In his first feature since 2014’s controversial Pasolini, writer/director Abel Ferrara (Ms .45, King of New York, Bad Lieutenant) re-emerges with Tommaso, a work that is part biography, part fantasy, and part emotionally kinetic exercise in exorcising one’s demons. Set in the same part of Rome where the filmmaker actually lives (for all I know, they shot in his actual apartment as well), the film stars long-time collaborator Willem Dafoe as the title character, who just happens to be an older filmmaker, attempting get some writing done on his next movie while also balancing a newly formed family life with his much younger wife Nikki (played by Ferrara’s real-life wife, Cristina Chiriac) and their three-year-old daughter Deedee (the director’s actual daughter Anna Ferrara).

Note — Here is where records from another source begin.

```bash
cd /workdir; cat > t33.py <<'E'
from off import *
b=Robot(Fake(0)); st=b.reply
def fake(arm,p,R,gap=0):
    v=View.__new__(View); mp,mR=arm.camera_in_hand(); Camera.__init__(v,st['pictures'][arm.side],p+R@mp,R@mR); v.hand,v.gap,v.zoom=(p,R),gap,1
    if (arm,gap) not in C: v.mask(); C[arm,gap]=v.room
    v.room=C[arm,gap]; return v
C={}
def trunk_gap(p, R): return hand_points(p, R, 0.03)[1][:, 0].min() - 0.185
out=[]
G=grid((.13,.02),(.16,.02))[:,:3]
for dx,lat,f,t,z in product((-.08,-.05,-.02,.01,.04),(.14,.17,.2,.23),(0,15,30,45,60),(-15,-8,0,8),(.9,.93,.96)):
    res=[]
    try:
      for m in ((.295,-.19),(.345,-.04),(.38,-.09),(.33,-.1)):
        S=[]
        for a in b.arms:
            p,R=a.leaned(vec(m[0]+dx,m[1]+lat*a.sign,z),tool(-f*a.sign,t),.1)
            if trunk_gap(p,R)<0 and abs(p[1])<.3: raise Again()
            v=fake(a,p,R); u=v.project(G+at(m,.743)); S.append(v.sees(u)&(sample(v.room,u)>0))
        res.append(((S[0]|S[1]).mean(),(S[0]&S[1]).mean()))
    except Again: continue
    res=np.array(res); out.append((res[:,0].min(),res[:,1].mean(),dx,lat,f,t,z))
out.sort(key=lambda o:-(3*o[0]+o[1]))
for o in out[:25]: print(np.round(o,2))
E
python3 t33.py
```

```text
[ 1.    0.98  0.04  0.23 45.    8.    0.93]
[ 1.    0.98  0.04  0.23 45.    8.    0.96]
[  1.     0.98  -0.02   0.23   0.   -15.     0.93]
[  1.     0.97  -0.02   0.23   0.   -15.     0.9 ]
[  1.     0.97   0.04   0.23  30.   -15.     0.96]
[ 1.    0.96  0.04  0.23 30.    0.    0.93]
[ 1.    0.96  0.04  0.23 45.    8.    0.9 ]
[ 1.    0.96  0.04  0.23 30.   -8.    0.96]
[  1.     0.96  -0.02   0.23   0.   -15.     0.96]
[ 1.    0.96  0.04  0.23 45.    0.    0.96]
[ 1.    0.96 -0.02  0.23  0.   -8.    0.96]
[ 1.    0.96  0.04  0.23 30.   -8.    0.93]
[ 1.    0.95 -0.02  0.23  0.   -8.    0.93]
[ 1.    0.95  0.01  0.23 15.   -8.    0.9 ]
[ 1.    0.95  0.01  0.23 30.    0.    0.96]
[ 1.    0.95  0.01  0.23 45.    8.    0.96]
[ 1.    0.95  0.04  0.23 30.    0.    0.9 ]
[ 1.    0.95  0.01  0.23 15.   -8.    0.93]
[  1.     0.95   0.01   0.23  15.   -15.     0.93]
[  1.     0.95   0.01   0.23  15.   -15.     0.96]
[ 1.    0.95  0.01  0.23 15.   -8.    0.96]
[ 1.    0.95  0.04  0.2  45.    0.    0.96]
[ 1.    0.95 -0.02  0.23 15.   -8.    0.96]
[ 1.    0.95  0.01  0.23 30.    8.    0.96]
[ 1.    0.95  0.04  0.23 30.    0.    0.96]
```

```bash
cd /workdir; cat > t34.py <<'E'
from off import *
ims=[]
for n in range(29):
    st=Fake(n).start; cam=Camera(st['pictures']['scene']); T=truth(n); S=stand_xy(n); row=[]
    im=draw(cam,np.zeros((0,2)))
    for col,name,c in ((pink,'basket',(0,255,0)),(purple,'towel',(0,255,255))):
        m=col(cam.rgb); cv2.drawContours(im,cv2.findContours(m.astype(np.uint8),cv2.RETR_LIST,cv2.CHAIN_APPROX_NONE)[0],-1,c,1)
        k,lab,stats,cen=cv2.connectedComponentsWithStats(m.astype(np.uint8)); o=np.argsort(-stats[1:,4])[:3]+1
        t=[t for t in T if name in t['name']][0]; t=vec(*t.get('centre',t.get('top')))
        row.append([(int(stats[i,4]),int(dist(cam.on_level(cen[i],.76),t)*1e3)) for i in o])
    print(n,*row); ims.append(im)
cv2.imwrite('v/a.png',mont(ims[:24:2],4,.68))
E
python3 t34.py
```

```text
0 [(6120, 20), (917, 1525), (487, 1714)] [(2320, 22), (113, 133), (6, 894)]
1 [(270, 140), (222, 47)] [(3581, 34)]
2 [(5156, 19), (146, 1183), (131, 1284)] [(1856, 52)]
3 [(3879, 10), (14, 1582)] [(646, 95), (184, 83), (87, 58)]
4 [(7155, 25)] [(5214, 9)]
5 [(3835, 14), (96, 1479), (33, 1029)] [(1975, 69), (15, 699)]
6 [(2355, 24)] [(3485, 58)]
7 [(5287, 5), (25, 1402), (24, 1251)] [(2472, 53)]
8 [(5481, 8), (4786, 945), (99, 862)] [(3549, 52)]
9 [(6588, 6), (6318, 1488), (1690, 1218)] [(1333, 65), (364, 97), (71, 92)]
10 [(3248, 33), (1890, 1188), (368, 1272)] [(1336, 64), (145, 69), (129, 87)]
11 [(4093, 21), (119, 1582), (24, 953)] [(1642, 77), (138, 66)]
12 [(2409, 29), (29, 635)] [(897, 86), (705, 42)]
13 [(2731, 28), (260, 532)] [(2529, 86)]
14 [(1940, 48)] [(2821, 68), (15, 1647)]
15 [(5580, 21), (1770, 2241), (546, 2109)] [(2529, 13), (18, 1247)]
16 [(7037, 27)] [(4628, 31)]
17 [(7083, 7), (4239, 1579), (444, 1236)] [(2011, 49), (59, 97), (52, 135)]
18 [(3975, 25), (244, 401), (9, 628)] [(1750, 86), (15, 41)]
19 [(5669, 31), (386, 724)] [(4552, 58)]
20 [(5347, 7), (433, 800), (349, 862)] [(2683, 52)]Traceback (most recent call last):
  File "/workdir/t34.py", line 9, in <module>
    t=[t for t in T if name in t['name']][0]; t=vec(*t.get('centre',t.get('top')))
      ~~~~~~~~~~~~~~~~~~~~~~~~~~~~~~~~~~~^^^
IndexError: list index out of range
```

To keep money coming in and his sanity in check, he fills his days with such activities as teaching an acting class, doing intense yoga, fine-tuning his already excellent grasp on the Italian language, and attending group meetings for those with substance abuse problems. But despite all of these self-help methods, Tommaso still has guilt about his past deeds, his impure thoughts about other women, and the occasional desire to see people in his life dead, all of which manifest themselves in fairly elaborate, sometimes graphic fantasy sequences. This instability causes an emotional and physical rift between him and Nikki. His sexual frustration compounds his other issues, resulting in a vicious circle of suffering for him and those around him—although most of the time, he’s a fully functioning, very friendly person on the outside.
There are extended sequences of Dafoe talking to his support group, spinning stories of life on drugs or alcohol that are so detailed and believable that the lines blur even further between fiction, Ferrara’s story and even Dafoe’s own life (which has also been hard lived at times). Dafoe seems capable of not only working with just about every director rumored (or actually) to be difficult to work with (Oliver Stone, Lars Von Trier, Werner Herzog, and even Ferrara, among others), but also becoming an actor that those filmmakers return to (Ferrara and Dafoe have already made another film together since this one, called Siberia), so it’s no surprise that over many decades, he and Ferrara are not only great collaborators but are willing to dive into their personal experiences to make better art. (The two are also apparently neighbors in Rome.)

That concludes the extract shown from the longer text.